Bring out the best in your people

Startup founders have astonishing energy and grit, and often work massively long hours and make personal sacrifices in order to get the business off the ground.

But when you start to scale and hire team members, you can’t expect them to put their own lives on hold and work themselves to the bone for your idea, your “baby”. 

In order to scale sustainably, you must concentrate on creating a supportive and pleasant working experience for your team from the get-go, so that being a good employer becomes part of your company culture. As Richard Branson says: "If you take care of your employees, they will take care of the customers" - and therefore, your business. 

Your job as a founder is to bring out the best in your people, not demand total devotion.

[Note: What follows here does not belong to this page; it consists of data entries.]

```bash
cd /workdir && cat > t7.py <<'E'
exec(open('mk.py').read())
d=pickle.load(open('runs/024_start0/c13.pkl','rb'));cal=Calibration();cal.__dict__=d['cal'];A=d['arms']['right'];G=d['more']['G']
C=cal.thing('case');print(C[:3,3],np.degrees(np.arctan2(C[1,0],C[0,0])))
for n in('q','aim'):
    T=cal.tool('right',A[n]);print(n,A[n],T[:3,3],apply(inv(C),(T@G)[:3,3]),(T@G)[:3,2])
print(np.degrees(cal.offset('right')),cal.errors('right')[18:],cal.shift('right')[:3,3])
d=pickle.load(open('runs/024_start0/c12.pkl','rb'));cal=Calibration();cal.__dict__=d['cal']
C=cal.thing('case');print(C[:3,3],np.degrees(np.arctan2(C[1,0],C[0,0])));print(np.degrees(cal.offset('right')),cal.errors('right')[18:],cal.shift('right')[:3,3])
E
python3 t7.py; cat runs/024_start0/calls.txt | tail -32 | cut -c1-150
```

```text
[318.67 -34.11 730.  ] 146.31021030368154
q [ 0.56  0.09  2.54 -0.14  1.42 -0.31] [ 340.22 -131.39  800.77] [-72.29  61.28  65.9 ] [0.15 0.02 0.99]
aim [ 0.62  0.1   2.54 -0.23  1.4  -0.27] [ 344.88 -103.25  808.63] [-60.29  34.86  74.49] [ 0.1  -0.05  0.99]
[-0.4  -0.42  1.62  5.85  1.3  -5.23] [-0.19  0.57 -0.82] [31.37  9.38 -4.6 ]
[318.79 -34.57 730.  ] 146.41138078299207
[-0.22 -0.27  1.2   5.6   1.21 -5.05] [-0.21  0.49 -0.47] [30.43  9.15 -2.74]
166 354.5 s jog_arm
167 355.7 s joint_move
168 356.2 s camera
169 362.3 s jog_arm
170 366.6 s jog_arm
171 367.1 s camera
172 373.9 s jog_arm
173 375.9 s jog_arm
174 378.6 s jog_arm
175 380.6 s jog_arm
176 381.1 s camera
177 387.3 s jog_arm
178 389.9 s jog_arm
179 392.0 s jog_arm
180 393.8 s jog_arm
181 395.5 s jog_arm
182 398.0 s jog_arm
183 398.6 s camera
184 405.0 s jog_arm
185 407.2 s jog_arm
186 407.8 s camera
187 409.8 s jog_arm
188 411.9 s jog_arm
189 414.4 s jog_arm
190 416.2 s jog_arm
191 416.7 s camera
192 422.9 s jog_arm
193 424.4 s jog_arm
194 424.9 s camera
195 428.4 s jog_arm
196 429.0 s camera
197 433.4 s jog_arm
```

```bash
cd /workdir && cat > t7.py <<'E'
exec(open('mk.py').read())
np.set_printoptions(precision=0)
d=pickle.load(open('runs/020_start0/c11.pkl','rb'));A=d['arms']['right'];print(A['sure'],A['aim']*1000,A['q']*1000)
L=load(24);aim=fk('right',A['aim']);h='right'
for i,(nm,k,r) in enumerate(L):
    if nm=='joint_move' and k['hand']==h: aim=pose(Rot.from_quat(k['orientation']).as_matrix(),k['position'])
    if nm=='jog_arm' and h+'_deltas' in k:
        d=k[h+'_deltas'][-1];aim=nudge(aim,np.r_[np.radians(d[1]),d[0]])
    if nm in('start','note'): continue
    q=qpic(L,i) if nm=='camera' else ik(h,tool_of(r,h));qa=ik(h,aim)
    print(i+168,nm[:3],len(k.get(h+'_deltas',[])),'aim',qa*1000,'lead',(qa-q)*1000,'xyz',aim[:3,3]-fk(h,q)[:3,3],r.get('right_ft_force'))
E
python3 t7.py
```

Communicate the vision...again and again

You're the founder, so you know the business mission and vision inside out; they are your goals, your future and your passion.

As you grow, you may come to assume that everyone else shares your mission, vision and passion, but if you don’t explain it regularly, or it gets a bit fuzzy around the edges, you can lose buy-in and end up with something that is not very distinctive. 

Here’s my absolute top tip – hire a brilliant marketing consultant, as we did recently (thank you, Imogen Roy!)  They can help you to sharpen up your message and explain your vision in a really compelling way so that it sticks.  

And then just keep on communicating it – with staff, with clients and with prospects. To scale successfully, your main role as the founder is to deliver on the business vision, and that means ensuring everyone else in the organisation gets behind it.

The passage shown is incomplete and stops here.